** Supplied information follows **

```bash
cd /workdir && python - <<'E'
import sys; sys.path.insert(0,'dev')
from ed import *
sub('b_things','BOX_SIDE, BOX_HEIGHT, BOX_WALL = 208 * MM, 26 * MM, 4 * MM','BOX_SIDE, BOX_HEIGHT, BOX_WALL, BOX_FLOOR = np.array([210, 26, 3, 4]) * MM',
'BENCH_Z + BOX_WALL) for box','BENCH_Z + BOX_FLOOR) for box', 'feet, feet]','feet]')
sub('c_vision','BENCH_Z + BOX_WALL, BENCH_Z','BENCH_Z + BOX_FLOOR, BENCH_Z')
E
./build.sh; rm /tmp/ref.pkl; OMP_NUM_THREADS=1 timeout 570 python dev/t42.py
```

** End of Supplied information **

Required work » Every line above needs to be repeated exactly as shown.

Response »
```bash
cd /workdir && python - <<'E'
import sys; sys.path.insert(0,'dev')
from ed import *
sub('b_things','BOX_SIDE, BOX_HEIGHT, BOX_WALL = 208 * MM, 26 * MM, 4 * MM','BOX_SIDE, BOX_HEIGHT, BOX_WALL, BOX_FLOOR = np.array([210, 26, 3, 4]) * MM',
'BENCH_Z + BOX_WALL) for box','BENCH_Z + BOX_FLOOR) for box', 'feet, feet]','feet]')
sub('c_vision','BENCH_Z + BOX_WALL, BENCH_Z','BENCH_Z + BOX_FLOOR, BENCH_Z')
E
./build.sh; rm /tmp/ref.pkl; OMP_NUM_THREADS=1 timeout 570 python dev/t42.py
```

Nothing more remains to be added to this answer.